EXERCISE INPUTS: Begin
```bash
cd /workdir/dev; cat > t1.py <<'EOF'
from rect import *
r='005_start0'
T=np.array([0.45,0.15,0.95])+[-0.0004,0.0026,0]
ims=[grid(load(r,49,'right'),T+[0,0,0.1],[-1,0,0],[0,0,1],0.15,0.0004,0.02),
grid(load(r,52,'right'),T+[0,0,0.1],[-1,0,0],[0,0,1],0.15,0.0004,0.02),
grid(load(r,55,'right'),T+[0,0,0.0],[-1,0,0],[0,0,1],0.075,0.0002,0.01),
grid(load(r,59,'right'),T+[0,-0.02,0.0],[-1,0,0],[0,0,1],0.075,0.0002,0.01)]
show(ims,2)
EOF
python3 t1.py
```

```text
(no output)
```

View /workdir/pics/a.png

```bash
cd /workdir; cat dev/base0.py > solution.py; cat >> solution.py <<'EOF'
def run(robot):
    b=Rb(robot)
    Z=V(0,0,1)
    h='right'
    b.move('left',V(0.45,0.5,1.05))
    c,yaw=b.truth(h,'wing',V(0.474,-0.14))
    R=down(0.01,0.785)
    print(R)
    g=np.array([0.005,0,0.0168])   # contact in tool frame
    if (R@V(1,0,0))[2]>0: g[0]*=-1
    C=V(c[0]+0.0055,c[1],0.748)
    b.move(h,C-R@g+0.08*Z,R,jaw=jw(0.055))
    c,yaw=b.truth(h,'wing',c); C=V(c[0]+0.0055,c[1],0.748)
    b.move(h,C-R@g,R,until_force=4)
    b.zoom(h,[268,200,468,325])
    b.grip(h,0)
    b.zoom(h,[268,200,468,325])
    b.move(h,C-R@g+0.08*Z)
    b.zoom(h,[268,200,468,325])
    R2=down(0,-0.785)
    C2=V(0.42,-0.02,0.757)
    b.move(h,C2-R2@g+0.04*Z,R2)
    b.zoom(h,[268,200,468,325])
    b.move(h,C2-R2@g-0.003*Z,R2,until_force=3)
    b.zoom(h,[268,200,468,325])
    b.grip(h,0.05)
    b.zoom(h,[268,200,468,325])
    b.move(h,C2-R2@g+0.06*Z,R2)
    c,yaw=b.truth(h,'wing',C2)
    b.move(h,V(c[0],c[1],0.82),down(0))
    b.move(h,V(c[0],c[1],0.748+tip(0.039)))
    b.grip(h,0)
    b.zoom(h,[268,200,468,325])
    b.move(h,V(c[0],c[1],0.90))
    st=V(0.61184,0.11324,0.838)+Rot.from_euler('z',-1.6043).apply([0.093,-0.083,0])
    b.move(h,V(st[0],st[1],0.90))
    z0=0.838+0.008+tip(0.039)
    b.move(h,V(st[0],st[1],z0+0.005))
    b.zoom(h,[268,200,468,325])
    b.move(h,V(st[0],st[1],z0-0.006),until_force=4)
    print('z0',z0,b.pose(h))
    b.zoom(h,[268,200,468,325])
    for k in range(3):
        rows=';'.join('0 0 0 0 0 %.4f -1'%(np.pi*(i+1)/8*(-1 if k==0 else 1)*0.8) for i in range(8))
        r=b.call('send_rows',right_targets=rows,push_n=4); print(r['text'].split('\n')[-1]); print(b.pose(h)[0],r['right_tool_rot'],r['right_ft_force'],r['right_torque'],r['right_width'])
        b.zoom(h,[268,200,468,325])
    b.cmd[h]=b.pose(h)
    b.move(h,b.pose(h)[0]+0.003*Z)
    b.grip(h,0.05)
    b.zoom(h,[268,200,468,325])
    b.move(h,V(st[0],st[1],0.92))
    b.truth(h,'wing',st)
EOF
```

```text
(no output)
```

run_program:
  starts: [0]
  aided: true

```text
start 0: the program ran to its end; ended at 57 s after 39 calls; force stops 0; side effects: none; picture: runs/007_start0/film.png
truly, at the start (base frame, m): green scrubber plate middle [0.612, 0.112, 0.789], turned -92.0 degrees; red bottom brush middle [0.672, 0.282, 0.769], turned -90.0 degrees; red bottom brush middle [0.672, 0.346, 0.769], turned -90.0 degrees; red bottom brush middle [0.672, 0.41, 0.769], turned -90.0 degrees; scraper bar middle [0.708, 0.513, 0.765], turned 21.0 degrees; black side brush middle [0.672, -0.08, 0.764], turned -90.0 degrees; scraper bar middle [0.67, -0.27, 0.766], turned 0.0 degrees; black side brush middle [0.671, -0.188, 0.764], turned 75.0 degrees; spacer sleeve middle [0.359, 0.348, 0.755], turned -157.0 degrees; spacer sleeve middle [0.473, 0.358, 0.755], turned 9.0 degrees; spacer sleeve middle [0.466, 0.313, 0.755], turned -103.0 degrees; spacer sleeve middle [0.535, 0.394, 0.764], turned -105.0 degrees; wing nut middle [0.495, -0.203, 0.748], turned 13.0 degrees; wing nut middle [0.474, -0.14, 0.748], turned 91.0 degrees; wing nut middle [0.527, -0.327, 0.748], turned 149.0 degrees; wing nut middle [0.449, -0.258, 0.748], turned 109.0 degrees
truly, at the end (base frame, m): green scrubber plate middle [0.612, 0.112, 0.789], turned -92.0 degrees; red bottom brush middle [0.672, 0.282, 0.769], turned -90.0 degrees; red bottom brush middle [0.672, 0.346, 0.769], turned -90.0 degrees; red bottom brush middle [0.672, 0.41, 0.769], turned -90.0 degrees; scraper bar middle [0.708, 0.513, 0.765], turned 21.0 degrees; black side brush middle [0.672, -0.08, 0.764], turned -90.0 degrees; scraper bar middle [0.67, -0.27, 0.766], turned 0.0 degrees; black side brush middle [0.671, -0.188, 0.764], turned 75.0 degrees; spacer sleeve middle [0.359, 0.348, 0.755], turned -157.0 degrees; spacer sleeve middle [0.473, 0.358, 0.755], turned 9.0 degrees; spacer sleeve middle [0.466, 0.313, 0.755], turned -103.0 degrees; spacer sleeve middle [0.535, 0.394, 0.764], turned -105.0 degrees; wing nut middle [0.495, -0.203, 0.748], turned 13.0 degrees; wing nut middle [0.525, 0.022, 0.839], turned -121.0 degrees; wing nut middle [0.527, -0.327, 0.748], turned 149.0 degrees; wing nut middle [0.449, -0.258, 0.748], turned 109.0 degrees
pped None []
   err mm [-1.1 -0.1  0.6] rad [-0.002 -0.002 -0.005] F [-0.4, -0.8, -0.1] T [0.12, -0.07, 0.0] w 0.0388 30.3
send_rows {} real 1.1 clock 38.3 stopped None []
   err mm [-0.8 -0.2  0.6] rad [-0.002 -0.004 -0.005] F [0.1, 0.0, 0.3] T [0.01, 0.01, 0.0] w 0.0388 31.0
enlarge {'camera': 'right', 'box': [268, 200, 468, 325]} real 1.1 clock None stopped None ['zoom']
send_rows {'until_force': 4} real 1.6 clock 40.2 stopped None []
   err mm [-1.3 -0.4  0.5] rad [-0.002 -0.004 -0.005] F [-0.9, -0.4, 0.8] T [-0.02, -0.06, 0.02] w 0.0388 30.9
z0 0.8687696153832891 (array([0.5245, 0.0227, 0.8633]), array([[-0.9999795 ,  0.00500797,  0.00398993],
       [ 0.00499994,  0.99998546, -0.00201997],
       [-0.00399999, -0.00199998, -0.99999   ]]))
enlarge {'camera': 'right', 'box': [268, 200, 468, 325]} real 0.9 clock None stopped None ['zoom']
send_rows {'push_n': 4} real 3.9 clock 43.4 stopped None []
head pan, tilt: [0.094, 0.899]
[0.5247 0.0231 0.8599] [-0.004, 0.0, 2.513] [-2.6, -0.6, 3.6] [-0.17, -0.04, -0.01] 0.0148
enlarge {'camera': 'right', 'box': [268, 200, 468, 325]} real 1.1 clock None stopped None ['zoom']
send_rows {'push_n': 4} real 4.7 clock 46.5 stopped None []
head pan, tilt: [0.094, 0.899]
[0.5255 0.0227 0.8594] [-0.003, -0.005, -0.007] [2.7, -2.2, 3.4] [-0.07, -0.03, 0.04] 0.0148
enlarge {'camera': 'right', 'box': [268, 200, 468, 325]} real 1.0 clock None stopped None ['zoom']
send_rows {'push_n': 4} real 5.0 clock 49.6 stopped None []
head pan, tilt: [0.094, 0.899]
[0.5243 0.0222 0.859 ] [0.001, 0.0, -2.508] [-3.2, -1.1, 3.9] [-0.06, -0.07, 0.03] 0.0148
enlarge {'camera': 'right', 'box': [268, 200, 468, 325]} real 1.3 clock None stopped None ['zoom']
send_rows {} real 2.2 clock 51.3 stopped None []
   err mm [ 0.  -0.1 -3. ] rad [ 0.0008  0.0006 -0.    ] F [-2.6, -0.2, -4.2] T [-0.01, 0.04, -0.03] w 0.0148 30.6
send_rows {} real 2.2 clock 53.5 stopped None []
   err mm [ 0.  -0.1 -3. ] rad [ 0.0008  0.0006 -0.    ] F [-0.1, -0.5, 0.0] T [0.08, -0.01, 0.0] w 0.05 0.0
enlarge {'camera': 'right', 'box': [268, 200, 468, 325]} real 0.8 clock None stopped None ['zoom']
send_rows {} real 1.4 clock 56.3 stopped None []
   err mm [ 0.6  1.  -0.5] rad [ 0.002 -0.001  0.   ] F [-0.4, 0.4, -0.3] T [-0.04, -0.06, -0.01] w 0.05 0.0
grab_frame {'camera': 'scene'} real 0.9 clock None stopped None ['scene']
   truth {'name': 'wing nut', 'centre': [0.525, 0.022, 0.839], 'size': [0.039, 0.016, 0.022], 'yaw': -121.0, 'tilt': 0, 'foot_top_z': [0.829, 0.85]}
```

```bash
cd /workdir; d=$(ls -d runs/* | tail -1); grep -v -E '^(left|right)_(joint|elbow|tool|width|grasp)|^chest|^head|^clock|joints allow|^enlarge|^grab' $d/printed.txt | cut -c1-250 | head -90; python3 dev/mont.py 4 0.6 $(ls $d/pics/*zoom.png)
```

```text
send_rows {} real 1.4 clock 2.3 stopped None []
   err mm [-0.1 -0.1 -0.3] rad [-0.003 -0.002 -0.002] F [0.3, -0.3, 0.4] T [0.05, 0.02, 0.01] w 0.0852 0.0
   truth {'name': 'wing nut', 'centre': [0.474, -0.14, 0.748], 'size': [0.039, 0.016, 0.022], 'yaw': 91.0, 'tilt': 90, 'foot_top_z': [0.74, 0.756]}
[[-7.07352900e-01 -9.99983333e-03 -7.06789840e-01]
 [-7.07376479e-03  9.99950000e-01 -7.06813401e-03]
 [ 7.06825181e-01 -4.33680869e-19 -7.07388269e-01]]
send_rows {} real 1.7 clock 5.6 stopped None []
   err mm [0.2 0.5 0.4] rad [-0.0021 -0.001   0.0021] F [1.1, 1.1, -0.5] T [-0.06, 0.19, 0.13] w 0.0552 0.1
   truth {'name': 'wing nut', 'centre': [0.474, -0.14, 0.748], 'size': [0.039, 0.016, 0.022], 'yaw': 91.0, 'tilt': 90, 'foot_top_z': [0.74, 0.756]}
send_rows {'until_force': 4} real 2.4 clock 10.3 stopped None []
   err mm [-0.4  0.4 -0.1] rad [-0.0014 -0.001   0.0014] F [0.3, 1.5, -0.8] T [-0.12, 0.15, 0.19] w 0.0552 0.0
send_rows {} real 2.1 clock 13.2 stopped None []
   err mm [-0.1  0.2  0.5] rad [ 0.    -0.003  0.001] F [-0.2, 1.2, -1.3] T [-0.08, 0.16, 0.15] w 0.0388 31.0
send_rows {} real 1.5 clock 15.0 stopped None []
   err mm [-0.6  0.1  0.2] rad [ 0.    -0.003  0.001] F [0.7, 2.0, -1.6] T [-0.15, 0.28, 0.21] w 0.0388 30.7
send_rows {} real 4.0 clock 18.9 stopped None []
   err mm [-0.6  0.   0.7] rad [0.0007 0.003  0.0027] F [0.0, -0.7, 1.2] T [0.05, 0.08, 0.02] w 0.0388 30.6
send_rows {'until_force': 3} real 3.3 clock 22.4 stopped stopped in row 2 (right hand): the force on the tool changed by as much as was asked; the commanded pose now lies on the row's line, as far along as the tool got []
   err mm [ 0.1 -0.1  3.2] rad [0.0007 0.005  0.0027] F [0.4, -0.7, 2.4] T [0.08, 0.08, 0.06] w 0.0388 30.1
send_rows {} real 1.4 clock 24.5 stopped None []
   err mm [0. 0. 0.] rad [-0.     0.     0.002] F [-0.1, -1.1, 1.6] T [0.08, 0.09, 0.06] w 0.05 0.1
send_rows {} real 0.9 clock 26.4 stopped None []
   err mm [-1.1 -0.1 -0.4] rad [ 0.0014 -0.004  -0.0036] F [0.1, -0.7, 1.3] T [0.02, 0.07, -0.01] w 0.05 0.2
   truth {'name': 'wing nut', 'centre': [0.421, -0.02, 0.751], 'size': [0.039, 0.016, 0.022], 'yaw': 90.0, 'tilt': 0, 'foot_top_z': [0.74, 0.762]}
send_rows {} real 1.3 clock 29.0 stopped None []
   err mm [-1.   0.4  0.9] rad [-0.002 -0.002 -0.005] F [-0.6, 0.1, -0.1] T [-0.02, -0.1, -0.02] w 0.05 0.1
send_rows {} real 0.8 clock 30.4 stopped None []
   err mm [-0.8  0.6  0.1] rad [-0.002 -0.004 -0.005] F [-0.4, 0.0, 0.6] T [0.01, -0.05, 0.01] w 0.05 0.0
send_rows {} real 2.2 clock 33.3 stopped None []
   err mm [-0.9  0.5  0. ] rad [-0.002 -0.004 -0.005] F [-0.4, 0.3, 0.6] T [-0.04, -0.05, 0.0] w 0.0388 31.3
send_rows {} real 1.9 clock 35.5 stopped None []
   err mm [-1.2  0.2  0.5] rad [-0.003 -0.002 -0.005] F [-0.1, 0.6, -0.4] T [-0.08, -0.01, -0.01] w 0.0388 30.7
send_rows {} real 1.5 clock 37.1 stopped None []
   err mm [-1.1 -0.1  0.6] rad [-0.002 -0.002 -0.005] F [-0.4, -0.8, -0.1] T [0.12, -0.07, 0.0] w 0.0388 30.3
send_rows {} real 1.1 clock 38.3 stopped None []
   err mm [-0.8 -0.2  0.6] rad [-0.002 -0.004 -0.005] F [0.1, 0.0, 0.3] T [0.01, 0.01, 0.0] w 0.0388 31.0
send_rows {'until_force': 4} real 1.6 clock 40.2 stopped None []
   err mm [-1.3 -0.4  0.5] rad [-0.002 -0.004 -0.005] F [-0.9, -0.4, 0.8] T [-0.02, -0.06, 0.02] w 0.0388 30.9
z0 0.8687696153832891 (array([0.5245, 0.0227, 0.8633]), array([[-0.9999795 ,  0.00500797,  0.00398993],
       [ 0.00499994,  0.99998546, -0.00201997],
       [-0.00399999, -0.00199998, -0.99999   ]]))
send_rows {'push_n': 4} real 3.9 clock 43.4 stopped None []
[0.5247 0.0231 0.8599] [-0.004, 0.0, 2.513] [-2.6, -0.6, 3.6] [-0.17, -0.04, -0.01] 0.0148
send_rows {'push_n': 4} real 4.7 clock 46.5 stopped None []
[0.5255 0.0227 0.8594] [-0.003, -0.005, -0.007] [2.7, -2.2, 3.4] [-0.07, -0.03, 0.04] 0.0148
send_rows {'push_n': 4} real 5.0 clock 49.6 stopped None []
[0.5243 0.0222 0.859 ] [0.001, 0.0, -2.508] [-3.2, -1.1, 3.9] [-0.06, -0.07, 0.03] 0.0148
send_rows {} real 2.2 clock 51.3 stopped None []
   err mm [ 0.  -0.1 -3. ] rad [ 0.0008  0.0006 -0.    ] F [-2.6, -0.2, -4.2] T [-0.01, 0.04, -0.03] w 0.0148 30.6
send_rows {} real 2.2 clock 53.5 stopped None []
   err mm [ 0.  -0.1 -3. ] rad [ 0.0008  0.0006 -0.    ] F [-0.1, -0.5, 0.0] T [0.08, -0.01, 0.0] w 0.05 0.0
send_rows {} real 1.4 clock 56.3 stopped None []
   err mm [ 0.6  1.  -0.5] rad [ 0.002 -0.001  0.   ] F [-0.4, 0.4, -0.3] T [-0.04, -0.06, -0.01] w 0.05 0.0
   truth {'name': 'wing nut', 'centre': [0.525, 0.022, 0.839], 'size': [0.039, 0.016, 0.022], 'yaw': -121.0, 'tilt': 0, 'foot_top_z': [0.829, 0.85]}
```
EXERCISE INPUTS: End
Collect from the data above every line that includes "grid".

ims=[grid(load(r,49,'right'),T+[0,0,0.1],[-1,0,0],[0,0,1],0.15,0.0004,0.02),
grid(load(r,52,'right'),T+[0,0,0.1],[-1,0,0],[0,0,1],0.15,0.0004,0.02),
grid(load(r,55,'right'),T+[0,0,0.0],[-1,0,0],[0,0,1],0.075,0.0002,0.01),
grid(load(r,59,'right'),T+[0,-0.02,0.0],[-1,0,0],[0,0,1],0.075,0.0002,0.01)]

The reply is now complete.